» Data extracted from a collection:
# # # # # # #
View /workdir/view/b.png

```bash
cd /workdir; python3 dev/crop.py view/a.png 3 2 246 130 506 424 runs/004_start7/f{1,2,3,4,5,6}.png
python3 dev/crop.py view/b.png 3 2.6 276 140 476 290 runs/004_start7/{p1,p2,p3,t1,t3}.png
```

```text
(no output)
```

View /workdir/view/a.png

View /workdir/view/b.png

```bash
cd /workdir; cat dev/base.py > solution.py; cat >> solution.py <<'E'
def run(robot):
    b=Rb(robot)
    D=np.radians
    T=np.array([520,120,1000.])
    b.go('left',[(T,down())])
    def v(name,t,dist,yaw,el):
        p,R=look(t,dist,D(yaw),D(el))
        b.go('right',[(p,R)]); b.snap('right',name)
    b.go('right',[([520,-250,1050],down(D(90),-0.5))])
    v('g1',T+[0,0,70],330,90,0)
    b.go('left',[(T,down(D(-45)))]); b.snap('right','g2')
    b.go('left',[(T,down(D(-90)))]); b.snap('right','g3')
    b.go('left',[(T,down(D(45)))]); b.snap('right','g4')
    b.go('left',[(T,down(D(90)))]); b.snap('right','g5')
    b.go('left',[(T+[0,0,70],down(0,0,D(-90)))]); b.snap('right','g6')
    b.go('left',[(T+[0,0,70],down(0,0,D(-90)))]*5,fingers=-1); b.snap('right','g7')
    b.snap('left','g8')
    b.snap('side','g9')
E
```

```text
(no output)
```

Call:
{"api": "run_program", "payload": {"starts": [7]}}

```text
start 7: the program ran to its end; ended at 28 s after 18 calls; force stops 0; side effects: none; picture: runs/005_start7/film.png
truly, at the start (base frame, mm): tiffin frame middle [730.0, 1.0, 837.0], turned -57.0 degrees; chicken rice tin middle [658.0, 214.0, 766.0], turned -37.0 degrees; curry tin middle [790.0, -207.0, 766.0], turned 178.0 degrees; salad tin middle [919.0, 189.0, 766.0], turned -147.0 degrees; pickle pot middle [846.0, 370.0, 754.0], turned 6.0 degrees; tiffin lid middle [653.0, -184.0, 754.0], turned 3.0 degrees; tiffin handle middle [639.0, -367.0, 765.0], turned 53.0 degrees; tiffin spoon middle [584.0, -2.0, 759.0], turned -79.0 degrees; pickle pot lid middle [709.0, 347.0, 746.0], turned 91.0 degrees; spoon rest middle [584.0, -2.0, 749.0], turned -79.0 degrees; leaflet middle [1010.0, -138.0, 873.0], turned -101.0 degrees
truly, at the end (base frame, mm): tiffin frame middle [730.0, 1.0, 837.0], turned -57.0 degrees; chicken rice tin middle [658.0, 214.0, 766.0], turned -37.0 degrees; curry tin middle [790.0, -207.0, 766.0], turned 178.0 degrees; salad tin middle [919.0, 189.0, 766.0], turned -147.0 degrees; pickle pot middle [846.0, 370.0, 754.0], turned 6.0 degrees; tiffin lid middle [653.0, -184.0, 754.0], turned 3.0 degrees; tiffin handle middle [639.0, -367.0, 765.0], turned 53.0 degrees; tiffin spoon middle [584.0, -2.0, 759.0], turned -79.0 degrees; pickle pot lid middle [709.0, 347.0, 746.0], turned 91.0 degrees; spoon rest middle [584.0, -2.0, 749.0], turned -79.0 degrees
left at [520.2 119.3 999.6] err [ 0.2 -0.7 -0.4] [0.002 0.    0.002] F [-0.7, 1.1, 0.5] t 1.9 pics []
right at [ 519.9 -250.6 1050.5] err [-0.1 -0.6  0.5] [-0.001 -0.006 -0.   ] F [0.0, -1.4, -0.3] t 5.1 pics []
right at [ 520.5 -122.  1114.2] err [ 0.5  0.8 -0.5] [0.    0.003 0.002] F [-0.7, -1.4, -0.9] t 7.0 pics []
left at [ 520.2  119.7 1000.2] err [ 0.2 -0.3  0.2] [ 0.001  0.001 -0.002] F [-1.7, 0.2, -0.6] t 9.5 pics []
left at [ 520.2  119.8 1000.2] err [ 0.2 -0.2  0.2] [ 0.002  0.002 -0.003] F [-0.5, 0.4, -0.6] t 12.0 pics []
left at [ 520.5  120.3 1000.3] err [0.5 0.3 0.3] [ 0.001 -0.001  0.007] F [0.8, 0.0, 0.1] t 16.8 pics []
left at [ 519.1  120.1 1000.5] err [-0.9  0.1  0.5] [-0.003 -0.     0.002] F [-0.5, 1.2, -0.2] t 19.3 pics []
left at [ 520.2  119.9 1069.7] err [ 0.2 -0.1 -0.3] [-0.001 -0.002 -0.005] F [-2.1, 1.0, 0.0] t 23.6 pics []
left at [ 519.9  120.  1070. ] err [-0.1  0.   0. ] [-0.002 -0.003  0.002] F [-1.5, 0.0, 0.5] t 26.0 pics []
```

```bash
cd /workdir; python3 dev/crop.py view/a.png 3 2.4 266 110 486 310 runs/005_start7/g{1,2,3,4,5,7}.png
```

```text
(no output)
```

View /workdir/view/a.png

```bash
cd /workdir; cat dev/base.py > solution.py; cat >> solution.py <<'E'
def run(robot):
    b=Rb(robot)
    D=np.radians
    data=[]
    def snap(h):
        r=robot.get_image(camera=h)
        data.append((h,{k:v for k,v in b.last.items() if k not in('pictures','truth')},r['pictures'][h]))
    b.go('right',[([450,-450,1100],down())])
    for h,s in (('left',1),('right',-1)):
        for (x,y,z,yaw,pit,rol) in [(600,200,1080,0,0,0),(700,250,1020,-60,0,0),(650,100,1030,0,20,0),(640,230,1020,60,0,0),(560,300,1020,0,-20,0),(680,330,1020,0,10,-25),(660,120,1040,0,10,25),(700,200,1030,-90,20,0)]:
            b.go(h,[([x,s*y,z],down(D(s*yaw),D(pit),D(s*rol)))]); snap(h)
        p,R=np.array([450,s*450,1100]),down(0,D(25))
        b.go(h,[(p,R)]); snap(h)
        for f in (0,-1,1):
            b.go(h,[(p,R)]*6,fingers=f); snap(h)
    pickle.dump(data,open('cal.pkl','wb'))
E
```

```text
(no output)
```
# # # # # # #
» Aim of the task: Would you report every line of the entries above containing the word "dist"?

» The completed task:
    def v(name,t,dist,yaw,el):
        p,R=look(t,dist,D(yaw),D(el))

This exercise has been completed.